Genevieve Valentine of The A.V. Club gave the episode an "A–" grade and wrote, "This season has been, at times, even more deliberate than usual, but the writers pulled out all the stops for the finale; it knotted together most of the arcs of this season in a few wrenching strokes."

Alan Sepinwall of HitFix wrote, "Thanks in large part to the Chalky/Narcisse war, this was an incredibly satisfying season of Boardwalk Empire. But I think of where we left things and it makes me even more excited to speculate about next season than I feel pondering the one just finished." Seth Colter Walls of Vulture gave the episode a perfect 5 star rating out of 5 and wrote, "even if this sucks a bit of 'oh wow,' resolution-style drama from the fourth season's finale, I think the choice is a good one for this show — which has often, in a headlong rush to slam-bang climaxes, pushed beloved characters onto obvious dead-end paths."

Rodrigo Perez of IndieWire wrote, "'Farewell Daddy Blues', the final episode of season four of Boardwalk Empire, is gripping and absorbing as is par for the course in the final episodes of this mob drama series, but also tragic and heartbreaking in ways you might not have imagined." Chris O'Hara of TV Fanatic gave the episode a 4 star rating out of 5 and wrote, "As the tide went out on another season of Boardwalk Empire, fans watched the light in Richard's eye fade as well.

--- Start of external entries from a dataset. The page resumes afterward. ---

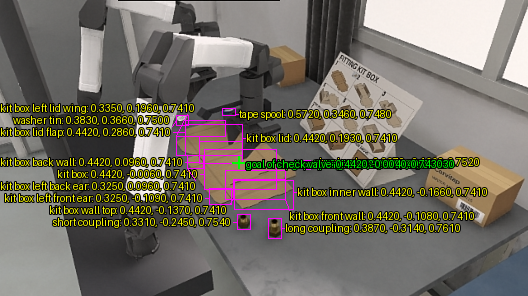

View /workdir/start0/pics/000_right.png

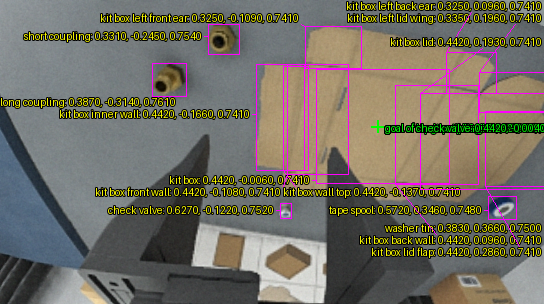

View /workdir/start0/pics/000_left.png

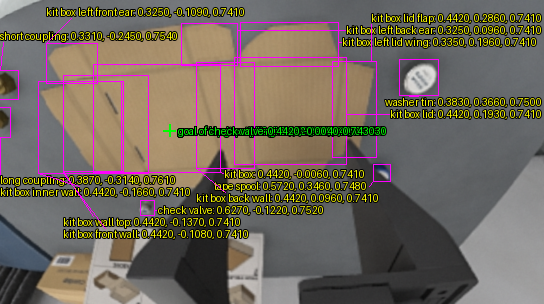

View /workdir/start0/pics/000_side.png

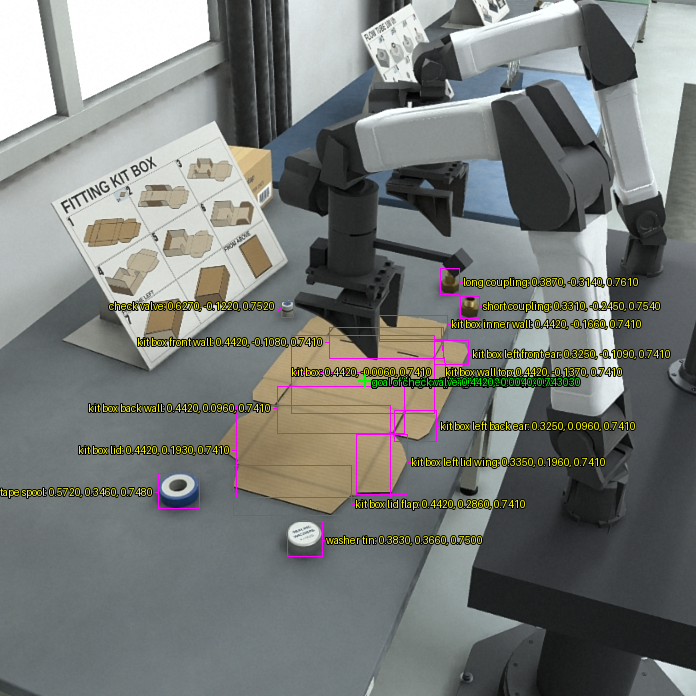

Richard's death on 'Farewell Daddy Blues' was just one of several such departures in what was a seriously blood soaked finale."

Michael Noble of Den of Geek wrote, "Boardwalk Empire is serious enough in its intent and effective enough in its execution that it deserves to be questioned on its core assumptions. That it can answer them is testament to the talents of Terence Winter and his team. It is, in terms of quality alone, a show of the first rank." Paste gave the episode an 8.2 out of 10 rating and wrote, "Boardwalk Empire always features plenty of violence, but most of the time it's rendered as the sort of abstract, action-movie violence in which no one of consequence is injured. Here, though, no one came out unscathed. Unlike in previous seasons, the violence offered no catharsis, and for all its other flaws, that's what made 'Farewell Daddy Blues' an excellent season finale."

===Accolades===
For the episode, Tim Van Patten was nominated for Outstanding Directing for a Drama Series at the 66th Primetime Emmy Awards. He would lose to True Detective for the episode "Who Goes There".